Theorems involving Continuous Functions

Intermediate Value Theorem. Suppose that $f$ is continuous on closed interval ${\left[{a},{b}\right]}$ and let ${N}$ is any number between ${f{{\left({a}\right)}}}$ and ${f{{\left({b}\right)}}}$ (or ${f{{\left({b}\right)}}}$ and ${f{{\left({a}\right)}}}$ ; depends what is bigger). Then there exists number ${c}$ in ${\left({a},{b}\right)}$ such that ${f{{\left({c}\right)}}}={N}$ .

The Intermediate Value Theorem states that a continuous function takes on every intermediate value between the function values ${f{{\left({a}\right)}}}$ and ${f{{\left({b}\right)}}}$ .

Note that the value ${N}$ can be taken one or more times.

In geometric terms Intermediate Value Theorem states that if any horizontal line ${y}=$ is given between ${f{{\left({a}\right)}}}$ and ${f{{\left({b}\right)}}}$ then the graph of ${f{}}$ should intersect ${y}={N}$ somewhere.

Corollary. Suppose that ${f{}}$ is continuous on closed interval ${\left[{a},{b}\right]}$ such that ${f{{\left({a}\right)}}}$ and ${f{{\left({b}\right)}}}$ have different signs. Then there exists number ${c}$ in ${\left({a},{b}\right)}$ such that ${f{{\left({c}\right)}}}={0}$ .

Proof of this fact is straightforward. Since ${f{{\left({a}\right)}}}$ and ${f{{\left({b}\right)}}}$ have different signs then either ${f{{\left({a}\right)}}}<{0}<{f{{\left({b}\right)}}}$ or ${f{{\left({b}\right)}}}<{0}<{f{{\left({a}\right)}}}$ , so, we take ${N}={0}$ in intermediate value theorem.

Note, that Intermediate Value Theorem is general false for discontinuous functions.

One use of the Intermediate Value Theorem is in locating roots of equations.

Example 1. Function ${{2}}^{{x}}-{4}{x}={0}$ clearly has root 4, but it is harder to locate another root.
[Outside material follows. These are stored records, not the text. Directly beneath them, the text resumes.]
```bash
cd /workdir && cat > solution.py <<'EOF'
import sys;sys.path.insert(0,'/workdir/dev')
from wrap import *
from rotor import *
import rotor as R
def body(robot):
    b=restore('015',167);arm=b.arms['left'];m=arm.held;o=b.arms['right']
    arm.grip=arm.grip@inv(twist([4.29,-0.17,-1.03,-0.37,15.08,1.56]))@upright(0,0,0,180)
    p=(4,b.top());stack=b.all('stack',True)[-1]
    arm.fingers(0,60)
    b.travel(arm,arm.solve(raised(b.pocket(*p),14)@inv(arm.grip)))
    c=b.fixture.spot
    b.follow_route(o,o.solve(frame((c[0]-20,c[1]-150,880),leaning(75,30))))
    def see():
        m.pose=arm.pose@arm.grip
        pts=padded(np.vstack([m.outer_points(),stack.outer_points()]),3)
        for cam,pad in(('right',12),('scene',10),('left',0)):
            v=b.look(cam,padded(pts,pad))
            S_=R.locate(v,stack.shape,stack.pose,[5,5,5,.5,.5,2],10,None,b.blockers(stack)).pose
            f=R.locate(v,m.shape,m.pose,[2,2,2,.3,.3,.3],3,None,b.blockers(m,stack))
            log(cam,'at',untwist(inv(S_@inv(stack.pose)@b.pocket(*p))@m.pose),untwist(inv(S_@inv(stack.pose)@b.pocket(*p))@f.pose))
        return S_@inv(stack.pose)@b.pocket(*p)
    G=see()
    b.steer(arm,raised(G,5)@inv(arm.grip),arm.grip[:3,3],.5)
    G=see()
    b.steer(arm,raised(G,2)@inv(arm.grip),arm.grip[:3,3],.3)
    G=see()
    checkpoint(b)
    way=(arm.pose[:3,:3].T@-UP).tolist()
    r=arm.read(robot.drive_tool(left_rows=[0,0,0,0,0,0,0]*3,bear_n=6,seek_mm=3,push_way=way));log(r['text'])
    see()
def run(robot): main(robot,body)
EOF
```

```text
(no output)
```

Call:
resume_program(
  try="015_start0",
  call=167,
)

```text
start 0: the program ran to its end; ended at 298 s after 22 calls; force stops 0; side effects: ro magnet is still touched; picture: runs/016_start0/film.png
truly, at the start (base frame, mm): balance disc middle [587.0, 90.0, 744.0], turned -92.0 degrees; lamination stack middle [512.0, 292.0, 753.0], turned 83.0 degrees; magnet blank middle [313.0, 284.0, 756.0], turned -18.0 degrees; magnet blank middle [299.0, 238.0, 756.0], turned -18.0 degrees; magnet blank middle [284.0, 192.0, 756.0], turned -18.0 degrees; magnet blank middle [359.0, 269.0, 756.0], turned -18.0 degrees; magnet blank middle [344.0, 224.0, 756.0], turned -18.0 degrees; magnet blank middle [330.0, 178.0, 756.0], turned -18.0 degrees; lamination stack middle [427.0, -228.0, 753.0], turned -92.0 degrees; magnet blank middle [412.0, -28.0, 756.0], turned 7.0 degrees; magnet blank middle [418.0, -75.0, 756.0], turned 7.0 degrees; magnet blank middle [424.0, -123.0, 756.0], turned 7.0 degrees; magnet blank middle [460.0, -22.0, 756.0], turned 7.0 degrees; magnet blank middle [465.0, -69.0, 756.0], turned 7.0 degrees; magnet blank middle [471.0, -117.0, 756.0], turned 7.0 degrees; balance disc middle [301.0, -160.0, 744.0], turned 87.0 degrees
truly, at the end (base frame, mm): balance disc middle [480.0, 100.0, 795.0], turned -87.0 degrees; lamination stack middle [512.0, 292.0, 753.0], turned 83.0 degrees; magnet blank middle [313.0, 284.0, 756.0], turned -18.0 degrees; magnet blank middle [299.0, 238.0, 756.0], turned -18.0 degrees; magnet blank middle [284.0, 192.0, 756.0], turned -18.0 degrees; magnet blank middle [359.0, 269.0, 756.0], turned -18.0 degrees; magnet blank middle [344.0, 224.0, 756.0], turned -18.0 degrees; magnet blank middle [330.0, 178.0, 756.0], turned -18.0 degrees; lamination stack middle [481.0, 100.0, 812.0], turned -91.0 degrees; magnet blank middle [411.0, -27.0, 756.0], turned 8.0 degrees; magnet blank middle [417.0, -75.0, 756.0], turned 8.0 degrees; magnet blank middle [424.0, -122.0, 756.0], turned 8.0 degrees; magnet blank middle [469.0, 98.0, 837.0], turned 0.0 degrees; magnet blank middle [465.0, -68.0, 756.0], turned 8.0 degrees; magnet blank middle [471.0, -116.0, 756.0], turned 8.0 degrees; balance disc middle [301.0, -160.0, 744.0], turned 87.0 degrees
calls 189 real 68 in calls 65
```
However, for function ${f{{\left({x}\right)}}}={{2}}^{{x}}-{4}{x}$ ${f{{\left({0}\right)}}}={{2}}^{{0}}-{4}\cdot{0}={1}>{0}$ and ${f{{\left(\frac{{1}}{{2}}\right)}}}={{2}}^{{\frac{{1}}{{2}}}}-{4}\cdot{2}=\sqrt{{{2}}}-{8}<{0}$ .

Thus, by corollary (because function ${f{{\left({x}\right)}}}={{2}}^{{x}}-{4}{x}$ is continuous) there exists number ${c}$ in interval ${\left({0},\frac{{1}}{{2}}\right)}$ such that ${f{{\left({c}\right)}}}={0}$ .

Example 2. Show that the root of equation ${\cos{{\left({x}\right)}}}-{x}={0}$ is within interval [0,1].

Let ${f{{\left({x}\right)}}}={\cos{{\left({x}\right)}}}-{x}$ . Clearly it is continuous on [0,1].

We are looking for the solution of the equation, that is a number ${c}$ between 0 and 1 such that ${f{{\left({c}\right)}}}={0}$ .

Since ${f{{\left({0}\right)}}}={\cos{{\left({0}\right)}}}-{0}={1}>{0}$ and ${f{{\left({1}\right)}}}={\cos{{\left({1}\right)}}}-{1}<{0}$ then ${f{{\left({1}\right)}}}<{0}<{f{{\left({0}\right)}}}$ .

Thus, according to corollary there exists number ${c}$ on interval ${\left({0},{1}\right)}$ such that ${f{{\left({c}\right)}}}={0}$ . Therefore, ${f{{\left({x}\right)}}}$ has at least one root in (0,1).

Boundedness of a function. Suppose that function ${f{}}$ is continuous on closed interval ${\left[{a},{b}\right]}$ then exist such constant finite numbers ${m}$ and ${M}$ that ${m}\le{f{{\left({x}\right)}}}\le{M}$ for all ${a}\le{x}\le{b}$ .

Note that this theorem doesn't hold if interval is not closed.

For example, let ${f{{\left({x}\right)}}}={\left\{\begin{array}{c}\frac{{1}}{{x}}{\quad\text{if}\quad}{0}<{x}\le{1}\\{0}{\quad\text{if}\quad}{x}={0}\\ \end{array}\right.}$ .

This function can take only finite values, but it grows without a bound when ${x}$ approaches 0.